Wooten was often accompanied by his wife, Phyllis on these journeys. His daughter recounts:
“My father was very proud that my mother had the courage to fly some of the dangerous flights with them and acted as a flight attendant, even though, on two specific flights, as they were running out of gas, she and he had to pour gas from a can into the gas tank to complete the journey without crashing in hostile territory.”
The Operation Magic Carpet was accomplished—and without a single loss of life.
Jerusalem Post recalls the last flight of Magic Carpet
This month is the 70th anniversary of the last journey. The Jerusalem Post ran a headline, Last Flight of the Magic Carpet on September 25, 1950. The article read:
The Magic Carpet came to rest at Lydda Airport tonight. When Shlomo Sirri, from Sana'a, stepped out of the Near East Airline plane shortly before 10 o'clock, the airlift from Aden, which has brought 47,140 Yemenite Jews to Israel since the end of 1948, was officially closed.
Joel’s prophecy of the Yemenite Jew’s return
The Bible Lands Museum in Israel is bringing to light the history of the Yemenite community, and their Aliya to Israel. This is amazing because it is a fulfillment of Bible prophecy. The prophet Joel writing about God’s recompense for the invaders of the land has the following to say:
“Yea, and what have ye to do with me, O Tyre, and Zidon, And all the coasts of Palestine? Will ye render me a recompense? And if ye recompense me, Swiftly and speedily will I return your recompense upon your own head; Because ye have taken my silver and my gold, And have carried into your temples my goodly pleasant things: The children also of Judah and the children of Jerusalem have ye sold unto the Grecians, That ye might remove them far from their border. Behold, I will raise them out of the place whither ye have sold them, And will return your recompense upon your own head: And I will sell your sons and your daughters Into the hand of the children of Judah, And they shall sell them to the Sabeans, to a people far off: For the Lord hath spoken it.” (Joel 3:4–8)
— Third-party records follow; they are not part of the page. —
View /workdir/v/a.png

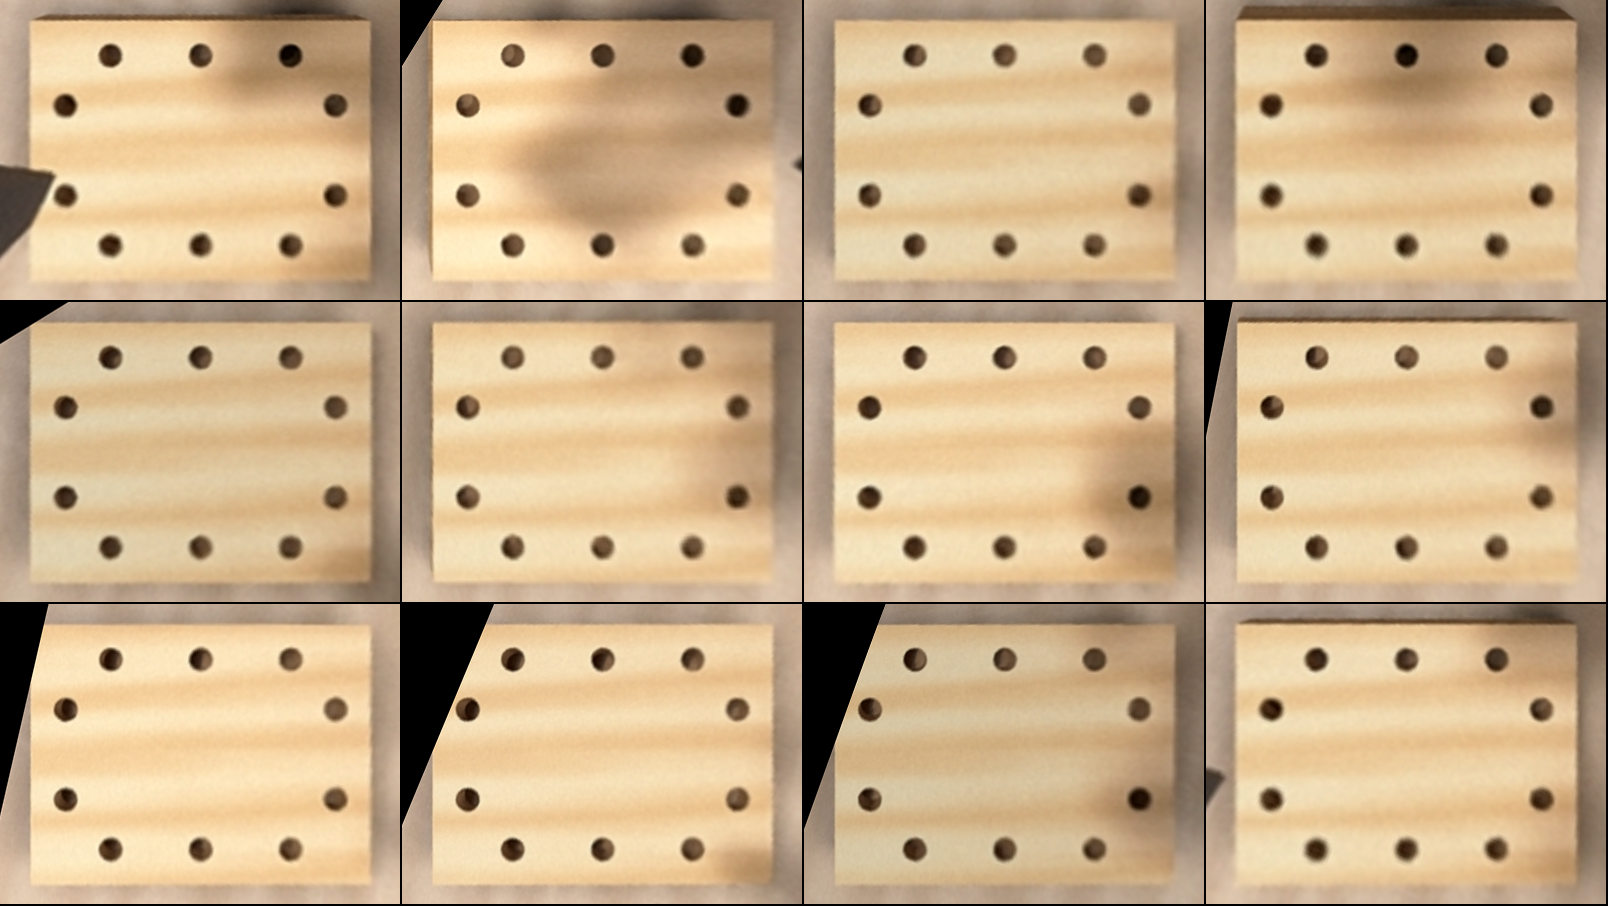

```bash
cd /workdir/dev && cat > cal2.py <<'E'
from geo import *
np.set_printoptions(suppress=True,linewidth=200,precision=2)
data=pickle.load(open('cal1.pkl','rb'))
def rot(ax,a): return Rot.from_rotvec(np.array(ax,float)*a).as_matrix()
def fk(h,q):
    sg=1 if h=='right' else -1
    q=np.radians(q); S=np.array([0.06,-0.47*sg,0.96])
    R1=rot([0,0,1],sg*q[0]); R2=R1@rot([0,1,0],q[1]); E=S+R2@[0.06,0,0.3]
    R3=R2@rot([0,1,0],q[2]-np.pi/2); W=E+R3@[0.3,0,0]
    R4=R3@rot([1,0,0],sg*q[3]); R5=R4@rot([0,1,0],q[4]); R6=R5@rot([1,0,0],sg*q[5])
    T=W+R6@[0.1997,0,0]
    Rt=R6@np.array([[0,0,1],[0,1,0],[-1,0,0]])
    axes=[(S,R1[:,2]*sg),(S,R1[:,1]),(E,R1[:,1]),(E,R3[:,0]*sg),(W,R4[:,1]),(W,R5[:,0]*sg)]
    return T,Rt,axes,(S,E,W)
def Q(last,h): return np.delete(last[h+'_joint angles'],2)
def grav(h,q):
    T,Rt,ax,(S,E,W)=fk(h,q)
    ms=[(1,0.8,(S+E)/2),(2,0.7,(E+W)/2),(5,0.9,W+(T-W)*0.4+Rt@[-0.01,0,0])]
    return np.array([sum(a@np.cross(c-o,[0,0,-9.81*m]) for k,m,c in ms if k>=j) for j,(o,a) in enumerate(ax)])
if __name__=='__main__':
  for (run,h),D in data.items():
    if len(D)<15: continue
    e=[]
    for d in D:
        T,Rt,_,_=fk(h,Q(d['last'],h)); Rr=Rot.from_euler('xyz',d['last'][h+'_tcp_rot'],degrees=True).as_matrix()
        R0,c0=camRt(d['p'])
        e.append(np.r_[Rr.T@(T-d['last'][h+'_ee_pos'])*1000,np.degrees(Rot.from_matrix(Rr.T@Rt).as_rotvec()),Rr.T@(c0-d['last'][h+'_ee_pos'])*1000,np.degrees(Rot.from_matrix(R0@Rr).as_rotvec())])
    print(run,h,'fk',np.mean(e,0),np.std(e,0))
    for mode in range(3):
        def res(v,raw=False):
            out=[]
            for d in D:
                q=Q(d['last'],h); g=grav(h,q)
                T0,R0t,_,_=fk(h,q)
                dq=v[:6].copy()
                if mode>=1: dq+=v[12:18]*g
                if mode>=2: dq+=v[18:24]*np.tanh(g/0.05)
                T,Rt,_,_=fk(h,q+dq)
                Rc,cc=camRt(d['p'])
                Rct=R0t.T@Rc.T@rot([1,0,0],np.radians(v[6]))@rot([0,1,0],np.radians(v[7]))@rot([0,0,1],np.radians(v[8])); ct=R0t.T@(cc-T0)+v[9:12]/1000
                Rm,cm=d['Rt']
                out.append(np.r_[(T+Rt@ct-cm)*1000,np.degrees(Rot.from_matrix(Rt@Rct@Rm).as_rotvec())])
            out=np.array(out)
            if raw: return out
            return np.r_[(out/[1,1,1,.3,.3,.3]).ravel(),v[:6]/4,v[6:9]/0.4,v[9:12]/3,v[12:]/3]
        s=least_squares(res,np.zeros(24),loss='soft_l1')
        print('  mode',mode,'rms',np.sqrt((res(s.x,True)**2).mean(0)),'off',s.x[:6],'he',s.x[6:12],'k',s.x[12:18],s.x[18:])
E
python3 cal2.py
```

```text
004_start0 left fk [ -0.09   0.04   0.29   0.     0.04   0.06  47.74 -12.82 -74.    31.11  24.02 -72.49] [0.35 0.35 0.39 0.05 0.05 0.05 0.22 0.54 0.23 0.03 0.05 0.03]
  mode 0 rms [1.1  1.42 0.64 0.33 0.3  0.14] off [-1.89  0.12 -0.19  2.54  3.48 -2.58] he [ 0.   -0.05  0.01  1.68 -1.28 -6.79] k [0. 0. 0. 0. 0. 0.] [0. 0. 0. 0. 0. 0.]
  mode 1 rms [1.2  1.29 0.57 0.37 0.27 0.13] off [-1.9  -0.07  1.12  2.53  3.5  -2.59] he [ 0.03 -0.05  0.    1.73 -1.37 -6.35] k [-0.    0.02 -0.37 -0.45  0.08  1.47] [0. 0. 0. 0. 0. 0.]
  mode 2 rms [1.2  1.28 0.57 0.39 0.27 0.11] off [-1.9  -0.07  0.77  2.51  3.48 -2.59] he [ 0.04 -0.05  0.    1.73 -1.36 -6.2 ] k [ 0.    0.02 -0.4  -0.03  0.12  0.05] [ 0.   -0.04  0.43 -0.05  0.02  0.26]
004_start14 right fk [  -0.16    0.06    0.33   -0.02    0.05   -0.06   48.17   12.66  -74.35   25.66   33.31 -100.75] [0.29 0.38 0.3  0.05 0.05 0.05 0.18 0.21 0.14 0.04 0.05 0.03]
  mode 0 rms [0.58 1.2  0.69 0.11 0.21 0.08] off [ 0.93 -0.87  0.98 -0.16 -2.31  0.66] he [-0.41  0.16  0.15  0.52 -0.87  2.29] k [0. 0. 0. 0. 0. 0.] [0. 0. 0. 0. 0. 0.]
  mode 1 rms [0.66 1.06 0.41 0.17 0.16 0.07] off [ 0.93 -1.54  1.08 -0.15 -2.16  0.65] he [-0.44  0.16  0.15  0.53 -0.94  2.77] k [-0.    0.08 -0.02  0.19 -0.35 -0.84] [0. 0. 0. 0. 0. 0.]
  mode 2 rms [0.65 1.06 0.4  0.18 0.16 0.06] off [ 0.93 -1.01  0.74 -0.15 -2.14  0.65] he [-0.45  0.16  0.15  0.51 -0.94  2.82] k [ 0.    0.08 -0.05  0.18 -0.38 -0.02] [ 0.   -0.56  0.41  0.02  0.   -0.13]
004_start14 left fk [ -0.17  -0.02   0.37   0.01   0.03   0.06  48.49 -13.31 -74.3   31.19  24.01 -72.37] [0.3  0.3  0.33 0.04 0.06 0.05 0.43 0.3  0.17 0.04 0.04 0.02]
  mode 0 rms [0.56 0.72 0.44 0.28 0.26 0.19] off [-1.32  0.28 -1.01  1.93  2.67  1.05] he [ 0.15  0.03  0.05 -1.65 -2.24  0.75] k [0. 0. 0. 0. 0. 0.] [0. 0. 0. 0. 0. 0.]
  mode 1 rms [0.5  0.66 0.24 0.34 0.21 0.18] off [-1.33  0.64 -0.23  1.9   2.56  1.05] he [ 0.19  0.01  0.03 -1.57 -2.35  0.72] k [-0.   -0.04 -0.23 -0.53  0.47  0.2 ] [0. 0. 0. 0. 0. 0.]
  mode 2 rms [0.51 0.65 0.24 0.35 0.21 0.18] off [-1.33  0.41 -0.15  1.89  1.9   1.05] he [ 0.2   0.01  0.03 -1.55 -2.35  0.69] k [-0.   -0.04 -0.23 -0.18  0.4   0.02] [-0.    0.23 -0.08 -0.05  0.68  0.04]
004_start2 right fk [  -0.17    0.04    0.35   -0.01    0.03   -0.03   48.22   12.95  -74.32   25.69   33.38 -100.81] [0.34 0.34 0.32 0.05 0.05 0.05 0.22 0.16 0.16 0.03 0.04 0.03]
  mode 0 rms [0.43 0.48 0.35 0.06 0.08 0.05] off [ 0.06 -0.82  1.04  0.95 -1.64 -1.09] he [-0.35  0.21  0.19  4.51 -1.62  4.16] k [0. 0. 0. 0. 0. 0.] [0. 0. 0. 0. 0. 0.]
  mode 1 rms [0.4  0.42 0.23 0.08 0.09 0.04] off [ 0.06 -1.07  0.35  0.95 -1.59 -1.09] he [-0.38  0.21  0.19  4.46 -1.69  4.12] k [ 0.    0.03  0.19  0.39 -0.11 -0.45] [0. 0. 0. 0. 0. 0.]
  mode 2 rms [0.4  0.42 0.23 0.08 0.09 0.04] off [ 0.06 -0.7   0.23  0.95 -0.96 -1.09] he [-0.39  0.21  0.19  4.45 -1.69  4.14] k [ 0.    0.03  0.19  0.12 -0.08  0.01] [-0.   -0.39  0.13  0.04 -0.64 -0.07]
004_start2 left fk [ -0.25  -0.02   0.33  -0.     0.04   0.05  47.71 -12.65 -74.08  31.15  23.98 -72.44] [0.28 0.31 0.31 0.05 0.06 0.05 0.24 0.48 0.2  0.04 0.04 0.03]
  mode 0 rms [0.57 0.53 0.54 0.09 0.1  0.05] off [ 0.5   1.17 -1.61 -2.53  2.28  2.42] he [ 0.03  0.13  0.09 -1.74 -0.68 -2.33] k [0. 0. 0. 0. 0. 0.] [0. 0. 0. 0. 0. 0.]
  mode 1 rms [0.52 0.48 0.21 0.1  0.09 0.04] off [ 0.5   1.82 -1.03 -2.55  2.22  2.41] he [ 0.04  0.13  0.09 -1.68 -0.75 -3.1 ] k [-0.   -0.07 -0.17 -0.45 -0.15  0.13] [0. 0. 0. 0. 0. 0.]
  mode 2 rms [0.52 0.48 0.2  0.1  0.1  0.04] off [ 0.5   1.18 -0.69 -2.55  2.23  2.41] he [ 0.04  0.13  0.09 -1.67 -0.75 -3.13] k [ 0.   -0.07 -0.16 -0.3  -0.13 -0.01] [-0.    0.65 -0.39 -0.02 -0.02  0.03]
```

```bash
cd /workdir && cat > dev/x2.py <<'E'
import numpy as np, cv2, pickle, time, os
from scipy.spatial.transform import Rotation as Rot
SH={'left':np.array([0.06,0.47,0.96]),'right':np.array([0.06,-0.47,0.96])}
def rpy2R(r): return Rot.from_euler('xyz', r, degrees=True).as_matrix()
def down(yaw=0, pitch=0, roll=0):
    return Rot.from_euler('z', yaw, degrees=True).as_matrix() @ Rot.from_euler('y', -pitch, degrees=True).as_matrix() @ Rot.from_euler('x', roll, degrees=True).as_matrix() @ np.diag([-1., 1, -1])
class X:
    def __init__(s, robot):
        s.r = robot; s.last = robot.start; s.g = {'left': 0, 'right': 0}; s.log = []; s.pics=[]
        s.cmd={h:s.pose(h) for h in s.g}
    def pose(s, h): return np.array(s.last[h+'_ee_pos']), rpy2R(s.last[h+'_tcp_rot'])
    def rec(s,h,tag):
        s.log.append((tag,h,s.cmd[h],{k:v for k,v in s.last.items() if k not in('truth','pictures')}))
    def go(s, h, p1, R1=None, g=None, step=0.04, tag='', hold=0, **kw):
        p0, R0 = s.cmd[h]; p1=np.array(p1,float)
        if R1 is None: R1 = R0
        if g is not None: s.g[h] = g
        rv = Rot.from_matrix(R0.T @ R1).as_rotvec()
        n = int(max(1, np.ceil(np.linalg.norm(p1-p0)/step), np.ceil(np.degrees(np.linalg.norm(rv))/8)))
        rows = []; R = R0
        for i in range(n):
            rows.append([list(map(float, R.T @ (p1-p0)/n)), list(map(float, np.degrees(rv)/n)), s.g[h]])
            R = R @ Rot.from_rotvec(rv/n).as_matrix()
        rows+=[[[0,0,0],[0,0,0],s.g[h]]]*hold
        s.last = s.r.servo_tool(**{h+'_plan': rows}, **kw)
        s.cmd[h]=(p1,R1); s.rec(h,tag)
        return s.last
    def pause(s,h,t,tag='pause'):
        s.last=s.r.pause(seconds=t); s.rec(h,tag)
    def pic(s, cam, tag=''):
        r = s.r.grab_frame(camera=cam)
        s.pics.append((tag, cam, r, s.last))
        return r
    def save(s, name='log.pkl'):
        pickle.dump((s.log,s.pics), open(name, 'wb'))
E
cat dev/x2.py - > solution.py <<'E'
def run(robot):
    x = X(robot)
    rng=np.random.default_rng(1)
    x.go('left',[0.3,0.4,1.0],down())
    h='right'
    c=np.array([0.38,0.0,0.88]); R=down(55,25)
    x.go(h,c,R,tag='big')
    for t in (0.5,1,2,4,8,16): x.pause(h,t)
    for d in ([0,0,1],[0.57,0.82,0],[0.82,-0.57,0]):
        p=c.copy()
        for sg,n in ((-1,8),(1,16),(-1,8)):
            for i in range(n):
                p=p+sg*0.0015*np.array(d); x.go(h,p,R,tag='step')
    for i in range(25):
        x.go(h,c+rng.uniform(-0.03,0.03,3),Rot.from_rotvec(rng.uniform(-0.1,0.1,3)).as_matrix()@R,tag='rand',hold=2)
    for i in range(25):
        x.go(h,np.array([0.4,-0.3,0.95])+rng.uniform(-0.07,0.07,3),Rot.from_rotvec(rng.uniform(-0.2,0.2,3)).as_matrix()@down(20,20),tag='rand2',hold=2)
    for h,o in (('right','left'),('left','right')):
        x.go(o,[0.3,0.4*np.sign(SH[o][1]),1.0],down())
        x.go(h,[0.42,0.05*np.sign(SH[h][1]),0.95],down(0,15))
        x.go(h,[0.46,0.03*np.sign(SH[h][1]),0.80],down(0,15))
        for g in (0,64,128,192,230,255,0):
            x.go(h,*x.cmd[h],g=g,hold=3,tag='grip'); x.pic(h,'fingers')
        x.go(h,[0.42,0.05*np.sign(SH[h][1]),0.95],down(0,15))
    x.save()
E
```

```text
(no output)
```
The prophet recounts that he will bring retribution on Tyre and Zidon and the coasts of Palestine (the Philistines), because they sold his children to the Grecians who removed them far from their borders. God tells them that he will return their recompense on their own heads and sell them to the Sabeans. The Sabeans are the Shabiyim (the inhabitants of Sheba in modern day Yemen). If the recompense is going to be returned , it indicates that the Jews were once sold into this area. God tells us “I will raise them out of the place whither ye have driven them” (v7). The word “raise” reminds of Israel described in the resurrection of whole house of Israel from the valley of dry bones in Ezekiel 38. God did raise the Jews of Yemen out of the area they were sold into, and brought them on eagles wings to himself, to his land in preparation for the Messiah to come.
Now, amazingly, 70 years after Jews fled a hostile Arab world, they are starting to make peace with them.
We live in truly epic times when the word of God is coming to pass before our eyes. May we be prepared for our pilgrimage:
“Let your loins be girded about, and your lights burning; And ye yourselves like unto men that wait for their lord, when he will return from the wedding; that when he cometh and knocketh, they may open unto him immediately.” (Luke 12:35–36)
For the Bible in the News this has been Jonathan Bowen joining you.